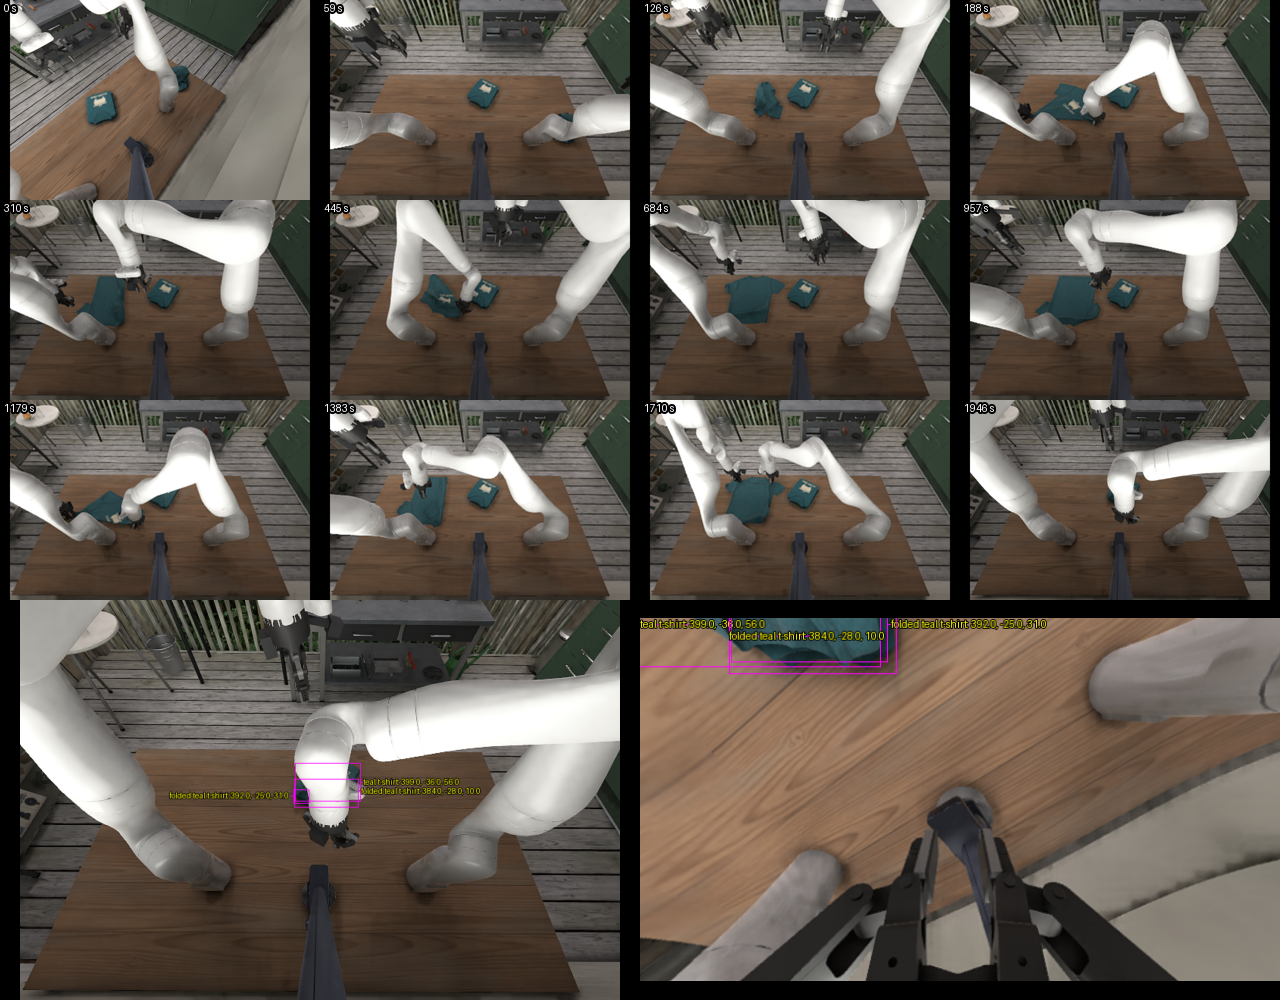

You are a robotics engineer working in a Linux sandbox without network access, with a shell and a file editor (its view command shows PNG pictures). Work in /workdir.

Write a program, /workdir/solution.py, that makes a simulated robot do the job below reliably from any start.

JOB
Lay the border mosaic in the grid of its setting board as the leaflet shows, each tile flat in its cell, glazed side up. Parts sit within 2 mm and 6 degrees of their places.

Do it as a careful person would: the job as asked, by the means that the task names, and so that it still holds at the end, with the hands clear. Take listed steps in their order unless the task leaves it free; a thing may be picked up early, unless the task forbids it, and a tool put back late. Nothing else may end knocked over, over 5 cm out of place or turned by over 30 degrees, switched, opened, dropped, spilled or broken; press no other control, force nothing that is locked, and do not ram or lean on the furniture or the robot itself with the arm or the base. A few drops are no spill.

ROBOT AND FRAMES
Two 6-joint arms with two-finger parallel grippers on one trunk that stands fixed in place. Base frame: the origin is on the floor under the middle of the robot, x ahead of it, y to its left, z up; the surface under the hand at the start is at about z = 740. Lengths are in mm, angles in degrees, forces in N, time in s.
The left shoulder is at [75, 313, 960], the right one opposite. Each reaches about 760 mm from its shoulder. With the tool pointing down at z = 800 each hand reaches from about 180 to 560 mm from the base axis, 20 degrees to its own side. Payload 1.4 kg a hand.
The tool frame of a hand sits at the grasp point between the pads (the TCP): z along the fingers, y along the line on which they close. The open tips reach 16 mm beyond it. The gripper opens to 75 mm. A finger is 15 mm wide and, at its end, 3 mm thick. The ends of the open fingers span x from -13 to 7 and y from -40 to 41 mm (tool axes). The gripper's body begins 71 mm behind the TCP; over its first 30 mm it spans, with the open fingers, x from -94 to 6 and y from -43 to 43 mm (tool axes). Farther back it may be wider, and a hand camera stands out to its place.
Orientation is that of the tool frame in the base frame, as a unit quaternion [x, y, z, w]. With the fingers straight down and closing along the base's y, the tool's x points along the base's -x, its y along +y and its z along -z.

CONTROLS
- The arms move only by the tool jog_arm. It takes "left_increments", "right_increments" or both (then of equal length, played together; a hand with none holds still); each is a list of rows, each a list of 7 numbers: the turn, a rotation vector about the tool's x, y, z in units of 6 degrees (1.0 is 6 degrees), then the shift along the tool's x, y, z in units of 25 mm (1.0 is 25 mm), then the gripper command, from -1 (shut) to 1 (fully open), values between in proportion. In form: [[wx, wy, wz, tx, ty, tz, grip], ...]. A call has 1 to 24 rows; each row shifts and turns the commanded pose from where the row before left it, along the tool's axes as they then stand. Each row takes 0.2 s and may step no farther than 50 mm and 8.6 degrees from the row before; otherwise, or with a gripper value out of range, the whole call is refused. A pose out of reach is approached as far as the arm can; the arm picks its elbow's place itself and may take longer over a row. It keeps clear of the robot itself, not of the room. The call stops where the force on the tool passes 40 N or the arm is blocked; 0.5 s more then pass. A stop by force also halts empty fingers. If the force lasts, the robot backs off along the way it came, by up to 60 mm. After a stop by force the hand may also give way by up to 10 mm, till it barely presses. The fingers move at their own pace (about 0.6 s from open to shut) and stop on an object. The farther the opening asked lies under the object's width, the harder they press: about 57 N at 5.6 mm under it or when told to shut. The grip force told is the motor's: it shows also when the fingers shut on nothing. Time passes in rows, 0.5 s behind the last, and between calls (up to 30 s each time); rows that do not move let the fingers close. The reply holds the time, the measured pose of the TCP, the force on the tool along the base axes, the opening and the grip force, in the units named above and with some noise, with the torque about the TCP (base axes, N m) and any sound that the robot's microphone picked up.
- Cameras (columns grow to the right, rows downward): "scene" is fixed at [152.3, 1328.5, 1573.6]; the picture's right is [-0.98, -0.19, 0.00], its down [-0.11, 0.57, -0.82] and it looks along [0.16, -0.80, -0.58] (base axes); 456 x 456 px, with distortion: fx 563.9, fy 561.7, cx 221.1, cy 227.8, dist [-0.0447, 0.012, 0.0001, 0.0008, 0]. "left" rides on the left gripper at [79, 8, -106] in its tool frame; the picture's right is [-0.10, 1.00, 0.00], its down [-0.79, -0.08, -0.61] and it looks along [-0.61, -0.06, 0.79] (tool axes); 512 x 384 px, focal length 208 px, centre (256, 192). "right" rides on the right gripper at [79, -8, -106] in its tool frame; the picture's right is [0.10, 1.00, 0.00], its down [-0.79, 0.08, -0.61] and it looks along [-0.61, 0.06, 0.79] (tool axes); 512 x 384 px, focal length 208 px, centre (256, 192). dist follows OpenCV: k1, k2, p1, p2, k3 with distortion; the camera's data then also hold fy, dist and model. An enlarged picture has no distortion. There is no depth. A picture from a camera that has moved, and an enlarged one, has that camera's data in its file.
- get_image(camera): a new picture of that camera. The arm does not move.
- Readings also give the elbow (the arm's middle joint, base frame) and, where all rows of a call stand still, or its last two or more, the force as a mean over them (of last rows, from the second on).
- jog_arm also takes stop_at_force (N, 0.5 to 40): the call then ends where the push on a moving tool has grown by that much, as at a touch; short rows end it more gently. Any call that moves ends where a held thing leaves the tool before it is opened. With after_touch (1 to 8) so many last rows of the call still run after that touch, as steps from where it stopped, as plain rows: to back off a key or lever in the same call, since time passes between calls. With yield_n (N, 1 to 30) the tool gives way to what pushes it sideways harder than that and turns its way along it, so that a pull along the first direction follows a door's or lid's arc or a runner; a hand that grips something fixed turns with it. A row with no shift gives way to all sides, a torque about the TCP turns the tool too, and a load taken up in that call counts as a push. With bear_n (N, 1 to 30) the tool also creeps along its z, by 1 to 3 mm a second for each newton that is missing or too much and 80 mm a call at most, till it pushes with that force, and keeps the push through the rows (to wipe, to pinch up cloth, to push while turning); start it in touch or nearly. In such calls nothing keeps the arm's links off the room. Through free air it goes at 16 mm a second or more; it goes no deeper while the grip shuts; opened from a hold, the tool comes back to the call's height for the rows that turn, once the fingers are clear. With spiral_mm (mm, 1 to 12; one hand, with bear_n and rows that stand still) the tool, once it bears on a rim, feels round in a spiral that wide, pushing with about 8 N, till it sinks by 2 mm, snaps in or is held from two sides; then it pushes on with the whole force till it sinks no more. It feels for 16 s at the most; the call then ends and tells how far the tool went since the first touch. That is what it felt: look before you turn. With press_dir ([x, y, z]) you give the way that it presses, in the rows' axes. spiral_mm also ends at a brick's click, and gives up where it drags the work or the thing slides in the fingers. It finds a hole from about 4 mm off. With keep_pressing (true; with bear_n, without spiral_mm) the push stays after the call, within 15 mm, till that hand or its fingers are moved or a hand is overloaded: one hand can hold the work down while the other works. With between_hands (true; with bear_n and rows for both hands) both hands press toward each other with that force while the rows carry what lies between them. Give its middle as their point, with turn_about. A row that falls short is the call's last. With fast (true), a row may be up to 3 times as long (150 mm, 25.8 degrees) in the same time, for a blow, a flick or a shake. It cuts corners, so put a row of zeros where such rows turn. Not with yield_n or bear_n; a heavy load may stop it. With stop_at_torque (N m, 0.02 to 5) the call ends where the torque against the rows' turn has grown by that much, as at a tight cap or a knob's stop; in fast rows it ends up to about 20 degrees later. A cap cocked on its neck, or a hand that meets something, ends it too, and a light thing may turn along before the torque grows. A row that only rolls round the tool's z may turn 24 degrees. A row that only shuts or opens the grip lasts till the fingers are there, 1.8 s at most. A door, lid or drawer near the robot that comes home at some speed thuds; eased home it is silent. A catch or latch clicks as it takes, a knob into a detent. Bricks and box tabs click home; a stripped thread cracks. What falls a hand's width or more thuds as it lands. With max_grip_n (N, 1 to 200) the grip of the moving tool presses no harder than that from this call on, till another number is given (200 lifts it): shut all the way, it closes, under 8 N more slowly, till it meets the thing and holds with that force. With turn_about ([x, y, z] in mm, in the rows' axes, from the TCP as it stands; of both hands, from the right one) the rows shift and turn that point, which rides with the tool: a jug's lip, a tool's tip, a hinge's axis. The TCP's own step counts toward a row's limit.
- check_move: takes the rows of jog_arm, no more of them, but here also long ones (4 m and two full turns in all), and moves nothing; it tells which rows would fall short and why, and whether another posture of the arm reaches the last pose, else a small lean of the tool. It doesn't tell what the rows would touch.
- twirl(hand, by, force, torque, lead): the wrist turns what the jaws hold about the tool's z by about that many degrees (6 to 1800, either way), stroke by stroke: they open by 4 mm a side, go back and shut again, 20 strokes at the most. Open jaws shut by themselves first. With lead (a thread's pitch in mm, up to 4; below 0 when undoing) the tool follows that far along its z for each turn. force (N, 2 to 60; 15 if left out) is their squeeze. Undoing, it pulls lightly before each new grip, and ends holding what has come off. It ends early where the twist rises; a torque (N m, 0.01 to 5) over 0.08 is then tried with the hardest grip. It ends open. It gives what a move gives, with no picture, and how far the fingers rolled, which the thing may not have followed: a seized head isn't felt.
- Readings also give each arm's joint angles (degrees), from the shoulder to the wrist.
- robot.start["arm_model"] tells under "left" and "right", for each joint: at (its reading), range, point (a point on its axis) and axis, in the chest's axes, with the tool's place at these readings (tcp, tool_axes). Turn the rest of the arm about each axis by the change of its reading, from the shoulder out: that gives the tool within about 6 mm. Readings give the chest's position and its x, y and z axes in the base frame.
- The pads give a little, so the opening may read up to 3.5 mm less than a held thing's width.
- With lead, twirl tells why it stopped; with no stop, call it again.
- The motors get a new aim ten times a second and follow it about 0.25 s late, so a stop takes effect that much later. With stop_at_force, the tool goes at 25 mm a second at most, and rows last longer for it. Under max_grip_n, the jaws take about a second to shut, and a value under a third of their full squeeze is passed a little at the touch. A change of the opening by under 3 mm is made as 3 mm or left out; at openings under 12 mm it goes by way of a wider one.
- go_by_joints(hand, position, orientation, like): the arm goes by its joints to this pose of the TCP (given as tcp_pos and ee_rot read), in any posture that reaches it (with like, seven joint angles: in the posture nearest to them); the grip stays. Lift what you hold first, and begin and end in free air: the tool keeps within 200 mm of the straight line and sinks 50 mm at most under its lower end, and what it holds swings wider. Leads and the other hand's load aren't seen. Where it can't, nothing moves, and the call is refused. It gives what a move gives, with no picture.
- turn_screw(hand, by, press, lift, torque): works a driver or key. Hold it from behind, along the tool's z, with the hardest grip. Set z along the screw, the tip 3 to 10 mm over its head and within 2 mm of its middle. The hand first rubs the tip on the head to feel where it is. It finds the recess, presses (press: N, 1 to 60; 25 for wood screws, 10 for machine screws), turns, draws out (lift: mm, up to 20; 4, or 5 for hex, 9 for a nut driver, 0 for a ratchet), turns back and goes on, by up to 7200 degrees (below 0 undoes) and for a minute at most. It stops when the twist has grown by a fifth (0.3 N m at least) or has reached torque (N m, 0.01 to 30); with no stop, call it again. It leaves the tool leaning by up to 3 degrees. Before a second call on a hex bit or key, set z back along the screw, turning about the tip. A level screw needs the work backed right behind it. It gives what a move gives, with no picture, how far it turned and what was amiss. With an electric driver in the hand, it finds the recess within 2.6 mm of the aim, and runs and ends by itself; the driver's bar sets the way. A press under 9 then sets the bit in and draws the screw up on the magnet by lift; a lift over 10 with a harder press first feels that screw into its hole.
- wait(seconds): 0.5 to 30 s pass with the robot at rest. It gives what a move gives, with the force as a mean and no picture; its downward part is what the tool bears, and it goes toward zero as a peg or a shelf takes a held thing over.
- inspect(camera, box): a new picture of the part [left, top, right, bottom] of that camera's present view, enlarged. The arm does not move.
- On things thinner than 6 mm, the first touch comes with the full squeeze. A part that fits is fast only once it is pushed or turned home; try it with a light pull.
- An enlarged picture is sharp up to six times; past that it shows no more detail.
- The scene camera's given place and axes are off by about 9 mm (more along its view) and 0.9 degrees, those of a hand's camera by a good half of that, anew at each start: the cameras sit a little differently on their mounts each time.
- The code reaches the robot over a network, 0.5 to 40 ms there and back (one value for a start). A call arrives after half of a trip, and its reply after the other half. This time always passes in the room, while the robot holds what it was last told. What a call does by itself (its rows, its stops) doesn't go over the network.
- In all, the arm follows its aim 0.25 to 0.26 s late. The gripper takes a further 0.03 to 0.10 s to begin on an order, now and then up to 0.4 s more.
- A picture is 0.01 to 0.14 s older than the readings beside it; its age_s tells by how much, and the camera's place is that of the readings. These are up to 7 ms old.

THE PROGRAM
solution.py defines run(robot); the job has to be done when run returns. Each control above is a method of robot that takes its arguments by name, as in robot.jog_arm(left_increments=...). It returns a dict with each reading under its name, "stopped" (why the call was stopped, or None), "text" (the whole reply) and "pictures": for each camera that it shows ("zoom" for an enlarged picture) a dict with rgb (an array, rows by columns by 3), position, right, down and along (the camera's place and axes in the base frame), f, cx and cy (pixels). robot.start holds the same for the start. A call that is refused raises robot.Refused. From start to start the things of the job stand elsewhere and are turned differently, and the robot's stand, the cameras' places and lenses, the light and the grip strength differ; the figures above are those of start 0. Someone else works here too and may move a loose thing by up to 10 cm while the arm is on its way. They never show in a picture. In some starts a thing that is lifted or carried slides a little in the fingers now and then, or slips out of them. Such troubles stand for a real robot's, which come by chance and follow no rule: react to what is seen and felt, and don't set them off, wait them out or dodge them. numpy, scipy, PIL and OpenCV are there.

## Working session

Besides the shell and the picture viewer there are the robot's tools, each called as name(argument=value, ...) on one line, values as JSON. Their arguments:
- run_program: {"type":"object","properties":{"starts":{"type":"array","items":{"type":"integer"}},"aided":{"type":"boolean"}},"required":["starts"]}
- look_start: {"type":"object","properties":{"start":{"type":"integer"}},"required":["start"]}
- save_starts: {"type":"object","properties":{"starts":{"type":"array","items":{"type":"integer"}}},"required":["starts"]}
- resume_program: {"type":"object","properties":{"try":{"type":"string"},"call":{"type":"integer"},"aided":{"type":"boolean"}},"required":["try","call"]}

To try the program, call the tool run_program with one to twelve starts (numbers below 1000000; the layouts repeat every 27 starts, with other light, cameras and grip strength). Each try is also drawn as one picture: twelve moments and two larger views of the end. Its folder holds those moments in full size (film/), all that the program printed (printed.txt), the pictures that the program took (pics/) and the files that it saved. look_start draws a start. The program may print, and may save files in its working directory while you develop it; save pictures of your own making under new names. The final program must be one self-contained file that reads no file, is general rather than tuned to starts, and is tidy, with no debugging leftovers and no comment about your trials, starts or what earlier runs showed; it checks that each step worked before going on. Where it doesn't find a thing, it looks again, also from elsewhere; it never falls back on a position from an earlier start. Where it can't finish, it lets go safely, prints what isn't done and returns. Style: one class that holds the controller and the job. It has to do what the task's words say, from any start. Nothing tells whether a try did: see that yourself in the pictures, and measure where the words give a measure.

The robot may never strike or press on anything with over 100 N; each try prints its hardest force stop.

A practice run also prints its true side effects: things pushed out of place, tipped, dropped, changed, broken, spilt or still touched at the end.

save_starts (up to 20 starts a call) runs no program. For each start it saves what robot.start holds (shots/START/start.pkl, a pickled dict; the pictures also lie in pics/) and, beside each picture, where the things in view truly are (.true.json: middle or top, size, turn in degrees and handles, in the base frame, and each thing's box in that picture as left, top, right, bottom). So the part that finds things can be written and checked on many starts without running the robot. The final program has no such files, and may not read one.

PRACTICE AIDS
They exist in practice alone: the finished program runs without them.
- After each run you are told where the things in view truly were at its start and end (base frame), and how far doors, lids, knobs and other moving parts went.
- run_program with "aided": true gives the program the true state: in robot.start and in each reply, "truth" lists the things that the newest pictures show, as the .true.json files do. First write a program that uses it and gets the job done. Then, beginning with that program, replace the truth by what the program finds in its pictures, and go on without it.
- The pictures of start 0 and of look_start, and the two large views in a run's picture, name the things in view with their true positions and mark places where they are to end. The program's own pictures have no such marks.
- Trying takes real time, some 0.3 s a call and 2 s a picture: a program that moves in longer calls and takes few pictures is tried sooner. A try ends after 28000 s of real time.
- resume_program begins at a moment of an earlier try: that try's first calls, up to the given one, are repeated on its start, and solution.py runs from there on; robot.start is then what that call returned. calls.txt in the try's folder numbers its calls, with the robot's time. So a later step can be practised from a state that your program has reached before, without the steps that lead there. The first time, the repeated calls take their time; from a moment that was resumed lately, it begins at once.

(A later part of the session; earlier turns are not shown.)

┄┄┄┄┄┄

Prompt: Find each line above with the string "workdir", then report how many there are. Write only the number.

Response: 2